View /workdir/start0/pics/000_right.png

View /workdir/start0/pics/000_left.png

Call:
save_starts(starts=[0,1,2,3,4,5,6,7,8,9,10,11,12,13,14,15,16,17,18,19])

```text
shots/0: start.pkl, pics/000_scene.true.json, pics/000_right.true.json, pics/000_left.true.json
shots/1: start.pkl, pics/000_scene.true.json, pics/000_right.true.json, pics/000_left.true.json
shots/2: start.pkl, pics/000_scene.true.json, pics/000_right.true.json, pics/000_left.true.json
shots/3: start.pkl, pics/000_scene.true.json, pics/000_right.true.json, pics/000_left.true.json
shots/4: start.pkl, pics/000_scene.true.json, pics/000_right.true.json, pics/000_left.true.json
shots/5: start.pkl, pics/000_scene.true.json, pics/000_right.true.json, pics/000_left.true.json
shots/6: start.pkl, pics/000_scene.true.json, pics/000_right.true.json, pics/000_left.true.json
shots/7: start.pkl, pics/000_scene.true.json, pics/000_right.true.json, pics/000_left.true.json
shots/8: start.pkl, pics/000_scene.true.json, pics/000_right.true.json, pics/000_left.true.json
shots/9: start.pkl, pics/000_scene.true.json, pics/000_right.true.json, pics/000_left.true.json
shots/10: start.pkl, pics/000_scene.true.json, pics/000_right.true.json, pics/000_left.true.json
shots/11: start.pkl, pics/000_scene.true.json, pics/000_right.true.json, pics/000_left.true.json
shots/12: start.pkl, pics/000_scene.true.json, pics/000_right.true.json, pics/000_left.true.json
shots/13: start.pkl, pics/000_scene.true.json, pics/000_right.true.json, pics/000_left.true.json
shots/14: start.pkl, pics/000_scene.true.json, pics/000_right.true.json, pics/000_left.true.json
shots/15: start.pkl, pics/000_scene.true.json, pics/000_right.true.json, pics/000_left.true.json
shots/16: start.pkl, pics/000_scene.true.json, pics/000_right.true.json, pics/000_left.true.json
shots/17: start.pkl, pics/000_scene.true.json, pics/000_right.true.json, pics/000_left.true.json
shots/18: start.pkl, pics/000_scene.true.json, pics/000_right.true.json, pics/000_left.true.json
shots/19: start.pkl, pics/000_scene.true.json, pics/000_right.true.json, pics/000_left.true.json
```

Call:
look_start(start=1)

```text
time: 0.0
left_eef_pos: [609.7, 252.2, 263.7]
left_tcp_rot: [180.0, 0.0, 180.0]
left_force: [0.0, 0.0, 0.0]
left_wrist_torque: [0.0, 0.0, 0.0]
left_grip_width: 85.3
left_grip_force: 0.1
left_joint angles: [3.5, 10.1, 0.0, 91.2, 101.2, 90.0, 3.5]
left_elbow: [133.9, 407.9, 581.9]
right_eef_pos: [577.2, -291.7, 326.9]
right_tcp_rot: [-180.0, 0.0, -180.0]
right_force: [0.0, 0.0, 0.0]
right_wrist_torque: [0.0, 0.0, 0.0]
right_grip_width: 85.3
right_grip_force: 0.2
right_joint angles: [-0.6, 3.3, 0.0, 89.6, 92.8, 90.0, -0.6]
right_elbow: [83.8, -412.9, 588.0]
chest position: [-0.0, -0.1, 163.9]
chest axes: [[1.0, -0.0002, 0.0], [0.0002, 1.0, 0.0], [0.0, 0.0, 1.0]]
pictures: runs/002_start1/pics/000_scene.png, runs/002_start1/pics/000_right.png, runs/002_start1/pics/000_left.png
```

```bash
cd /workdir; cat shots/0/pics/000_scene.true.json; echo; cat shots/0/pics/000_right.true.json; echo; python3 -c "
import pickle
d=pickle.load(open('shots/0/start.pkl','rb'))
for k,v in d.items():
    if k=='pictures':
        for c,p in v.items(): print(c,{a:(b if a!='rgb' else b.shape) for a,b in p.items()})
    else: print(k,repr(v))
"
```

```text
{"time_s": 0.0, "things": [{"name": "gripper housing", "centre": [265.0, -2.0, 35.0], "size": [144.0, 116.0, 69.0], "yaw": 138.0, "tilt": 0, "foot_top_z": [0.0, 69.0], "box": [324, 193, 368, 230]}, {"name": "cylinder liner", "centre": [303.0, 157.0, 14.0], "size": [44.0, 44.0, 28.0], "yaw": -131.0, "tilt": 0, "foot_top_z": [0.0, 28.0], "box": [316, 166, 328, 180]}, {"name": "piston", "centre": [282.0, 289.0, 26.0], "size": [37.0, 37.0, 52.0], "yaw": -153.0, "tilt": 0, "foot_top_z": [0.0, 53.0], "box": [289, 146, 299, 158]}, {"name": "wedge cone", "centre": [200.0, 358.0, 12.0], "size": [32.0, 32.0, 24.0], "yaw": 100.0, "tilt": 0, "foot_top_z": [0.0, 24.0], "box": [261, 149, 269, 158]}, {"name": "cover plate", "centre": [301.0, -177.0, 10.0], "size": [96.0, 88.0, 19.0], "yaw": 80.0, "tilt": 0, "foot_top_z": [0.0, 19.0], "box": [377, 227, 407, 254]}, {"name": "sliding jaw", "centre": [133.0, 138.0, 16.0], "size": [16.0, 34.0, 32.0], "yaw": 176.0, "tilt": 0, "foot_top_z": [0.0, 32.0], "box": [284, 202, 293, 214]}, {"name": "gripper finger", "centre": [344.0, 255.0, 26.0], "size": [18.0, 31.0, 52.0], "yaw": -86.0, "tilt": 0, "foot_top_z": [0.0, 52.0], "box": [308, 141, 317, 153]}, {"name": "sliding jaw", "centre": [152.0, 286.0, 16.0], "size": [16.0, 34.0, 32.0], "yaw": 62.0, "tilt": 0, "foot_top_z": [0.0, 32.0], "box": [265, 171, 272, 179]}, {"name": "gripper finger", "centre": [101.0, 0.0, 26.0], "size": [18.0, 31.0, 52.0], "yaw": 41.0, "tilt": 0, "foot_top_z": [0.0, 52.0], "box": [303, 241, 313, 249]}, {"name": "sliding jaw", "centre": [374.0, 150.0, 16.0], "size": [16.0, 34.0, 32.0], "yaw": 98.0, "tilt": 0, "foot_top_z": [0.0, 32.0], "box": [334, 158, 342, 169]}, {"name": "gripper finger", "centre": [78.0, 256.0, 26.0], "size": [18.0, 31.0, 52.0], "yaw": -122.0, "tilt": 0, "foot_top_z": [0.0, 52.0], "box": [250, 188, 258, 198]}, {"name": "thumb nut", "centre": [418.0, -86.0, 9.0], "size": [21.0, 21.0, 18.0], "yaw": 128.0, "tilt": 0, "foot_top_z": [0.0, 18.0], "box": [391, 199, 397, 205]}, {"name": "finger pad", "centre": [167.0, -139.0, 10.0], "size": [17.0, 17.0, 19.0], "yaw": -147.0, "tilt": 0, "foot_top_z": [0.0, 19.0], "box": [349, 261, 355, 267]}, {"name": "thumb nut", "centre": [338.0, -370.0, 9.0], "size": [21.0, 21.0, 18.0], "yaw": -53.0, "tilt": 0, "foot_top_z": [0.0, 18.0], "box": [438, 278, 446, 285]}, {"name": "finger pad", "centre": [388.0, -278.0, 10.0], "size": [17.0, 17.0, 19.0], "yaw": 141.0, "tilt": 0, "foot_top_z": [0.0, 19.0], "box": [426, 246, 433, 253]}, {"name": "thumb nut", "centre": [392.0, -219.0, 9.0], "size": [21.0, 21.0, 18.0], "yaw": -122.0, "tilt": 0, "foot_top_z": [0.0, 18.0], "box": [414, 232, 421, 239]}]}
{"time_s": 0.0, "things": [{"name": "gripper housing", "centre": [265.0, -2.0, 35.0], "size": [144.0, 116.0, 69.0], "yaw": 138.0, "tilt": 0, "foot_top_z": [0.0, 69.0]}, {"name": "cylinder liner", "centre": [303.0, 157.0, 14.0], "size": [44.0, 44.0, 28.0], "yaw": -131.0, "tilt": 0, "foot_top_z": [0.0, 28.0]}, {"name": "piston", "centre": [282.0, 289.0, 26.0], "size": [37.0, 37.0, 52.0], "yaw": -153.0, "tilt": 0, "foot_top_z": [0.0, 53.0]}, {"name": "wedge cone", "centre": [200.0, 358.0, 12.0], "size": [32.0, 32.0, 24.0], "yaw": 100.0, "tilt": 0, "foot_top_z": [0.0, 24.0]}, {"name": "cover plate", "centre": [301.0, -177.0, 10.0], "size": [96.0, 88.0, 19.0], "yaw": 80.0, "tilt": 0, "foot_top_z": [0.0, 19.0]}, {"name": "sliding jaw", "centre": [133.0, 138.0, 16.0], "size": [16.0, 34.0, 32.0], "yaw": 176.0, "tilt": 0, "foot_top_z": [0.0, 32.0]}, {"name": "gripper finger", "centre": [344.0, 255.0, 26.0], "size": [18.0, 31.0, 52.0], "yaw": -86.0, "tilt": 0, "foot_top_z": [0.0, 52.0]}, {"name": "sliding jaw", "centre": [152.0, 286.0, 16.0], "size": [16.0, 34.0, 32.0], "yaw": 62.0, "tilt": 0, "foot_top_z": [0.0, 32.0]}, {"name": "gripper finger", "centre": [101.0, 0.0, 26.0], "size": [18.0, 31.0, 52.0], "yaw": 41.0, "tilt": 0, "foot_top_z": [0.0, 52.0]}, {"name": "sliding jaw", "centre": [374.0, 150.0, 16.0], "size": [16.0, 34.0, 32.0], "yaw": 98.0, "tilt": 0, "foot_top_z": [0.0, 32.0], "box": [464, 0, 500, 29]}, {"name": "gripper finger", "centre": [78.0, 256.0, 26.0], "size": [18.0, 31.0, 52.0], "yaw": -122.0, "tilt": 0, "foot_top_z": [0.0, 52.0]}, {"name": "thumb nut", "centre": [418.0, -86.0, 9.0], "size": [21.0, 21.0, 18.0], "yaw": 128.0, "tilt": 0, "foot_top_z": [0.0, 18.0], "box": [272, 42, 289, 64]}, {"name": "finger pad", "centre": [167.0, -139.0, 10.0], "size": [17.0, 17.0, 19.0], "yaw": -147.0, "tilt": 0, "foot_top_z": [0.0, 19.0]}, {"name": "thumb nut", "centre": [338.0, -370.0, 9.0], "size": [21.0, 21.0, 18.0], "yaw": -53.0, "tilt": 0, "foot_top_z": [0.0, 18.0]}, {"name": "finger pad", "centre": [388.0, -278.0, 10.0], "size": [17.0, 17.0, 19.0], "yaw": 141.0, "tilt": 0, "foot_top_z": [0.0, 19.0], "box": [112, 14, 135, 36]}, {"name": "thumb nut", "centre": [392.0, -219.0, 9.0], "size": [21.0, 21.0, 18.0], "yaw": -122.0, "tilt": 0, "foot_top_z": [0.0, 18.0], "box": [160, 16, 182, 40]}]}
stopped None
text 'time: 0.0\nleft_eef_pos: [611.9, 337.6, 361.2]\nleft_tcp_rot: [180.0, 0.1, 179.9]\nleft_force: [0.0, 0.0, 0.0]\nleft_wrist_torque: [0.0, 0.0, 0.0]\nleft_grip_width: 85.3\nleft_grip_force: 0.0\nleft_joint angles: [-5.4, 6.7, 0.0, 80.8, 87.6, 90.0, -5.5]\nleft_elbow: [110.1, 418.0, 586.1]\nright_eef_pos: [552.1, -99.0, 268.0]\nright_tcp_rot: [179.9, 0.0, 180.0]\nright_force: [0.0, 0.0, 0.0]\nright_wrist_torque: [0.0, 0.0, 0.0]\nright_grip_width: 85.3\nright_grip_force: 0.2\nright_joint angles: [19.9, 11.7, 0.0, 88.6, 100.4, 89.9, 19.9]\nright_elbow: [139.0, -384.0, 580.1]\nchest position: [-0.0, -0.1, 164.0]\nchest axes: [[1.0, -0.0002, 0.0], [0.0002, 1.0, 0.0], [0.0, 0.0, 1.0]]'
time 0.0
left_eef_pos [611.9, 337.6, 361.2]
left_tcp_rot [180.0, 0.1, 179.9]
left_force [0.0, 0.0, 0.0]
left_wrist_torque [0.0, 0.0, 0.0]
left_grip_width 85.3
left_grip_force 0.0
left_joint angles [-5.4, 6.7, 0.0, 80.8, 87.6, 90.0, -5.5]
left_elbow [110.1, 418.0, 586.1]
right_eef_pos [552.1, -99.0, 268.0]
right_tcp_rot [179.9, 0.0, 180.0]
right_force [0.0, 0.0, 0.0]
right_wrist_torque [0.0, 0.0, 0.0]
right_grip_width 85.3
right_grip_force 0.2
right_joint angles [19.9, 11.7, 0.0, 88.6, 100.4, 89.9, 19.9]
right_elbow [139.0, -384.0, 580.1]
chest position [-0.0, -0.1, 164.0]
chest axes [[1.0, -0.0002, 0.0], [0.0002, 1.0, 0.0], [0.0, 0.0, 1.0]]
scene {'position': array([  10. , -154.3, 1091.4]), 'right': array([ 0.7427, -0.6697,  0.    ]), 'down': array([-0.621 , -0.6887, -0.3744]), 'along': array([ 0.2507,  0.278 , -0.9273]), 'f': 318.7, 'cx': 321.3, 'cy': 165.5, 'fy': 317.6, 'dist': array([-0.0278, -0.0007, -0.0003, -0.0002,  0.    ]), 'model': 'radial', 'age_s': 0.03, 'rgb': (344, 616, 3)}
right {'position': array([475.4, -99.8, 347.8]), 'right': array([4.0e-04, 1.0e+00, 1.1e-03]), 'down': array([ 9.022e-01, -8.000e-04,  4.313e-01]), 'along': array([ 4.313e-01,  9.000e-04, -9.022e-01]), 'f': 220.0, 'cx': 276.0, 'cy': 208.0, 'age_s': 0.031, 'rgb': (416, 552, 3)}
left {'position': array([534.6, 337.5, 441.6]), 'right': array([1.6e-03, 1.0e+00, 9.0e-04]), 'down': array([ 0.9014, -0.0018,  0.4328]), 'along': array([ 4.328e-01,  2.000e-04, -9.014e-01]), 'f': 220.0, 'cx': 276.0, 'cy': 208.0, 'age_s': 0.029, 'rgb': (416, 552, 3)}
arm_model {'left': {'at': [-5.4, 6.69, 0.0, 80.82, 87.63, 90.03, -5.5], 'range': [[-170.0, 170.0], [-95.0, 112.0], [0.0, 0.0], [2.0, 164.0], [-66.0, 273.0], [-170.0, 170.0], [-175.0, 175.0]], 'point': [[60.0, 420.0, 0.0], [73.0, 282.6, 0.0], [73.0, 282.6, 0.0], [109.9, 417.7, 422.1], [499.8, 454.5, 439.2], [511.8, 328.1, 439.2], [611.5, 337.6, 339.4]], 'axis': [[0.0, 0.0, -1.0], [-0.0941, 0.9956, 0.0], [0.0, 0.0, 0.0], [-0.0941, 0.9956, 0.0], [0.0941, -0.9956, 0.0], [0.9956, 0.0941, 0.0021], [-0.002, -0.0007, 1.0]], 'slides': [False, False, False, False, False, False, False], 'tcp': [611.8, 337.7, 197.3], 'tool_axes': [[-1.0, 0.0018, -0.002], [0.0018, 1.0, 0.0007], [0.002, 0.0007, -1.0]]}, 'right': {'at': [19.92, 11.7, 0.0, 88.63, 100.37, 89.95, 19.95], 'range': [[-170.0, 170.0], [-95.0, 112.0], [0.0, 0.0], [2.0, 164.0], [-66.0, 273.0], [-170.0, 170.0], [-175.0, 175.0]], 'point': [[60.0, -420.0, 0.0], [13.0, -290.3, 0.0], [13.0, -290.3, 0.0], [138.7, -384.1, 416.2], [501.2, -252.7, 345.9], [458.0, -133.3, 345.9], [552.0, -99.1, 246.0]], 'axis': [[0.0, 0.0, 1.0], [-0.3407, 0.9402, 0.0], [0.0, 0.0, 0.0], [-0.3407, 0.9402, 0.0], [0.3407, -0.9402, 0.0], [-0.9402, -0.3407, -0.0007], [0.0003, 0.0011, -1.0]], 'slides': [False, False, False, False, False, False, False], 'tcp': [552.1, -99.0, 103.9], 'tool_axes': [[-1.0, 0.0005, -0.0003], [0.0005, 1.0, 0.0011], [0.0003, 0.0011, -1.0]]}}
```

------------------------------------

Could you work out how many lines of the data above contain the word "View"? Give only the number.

2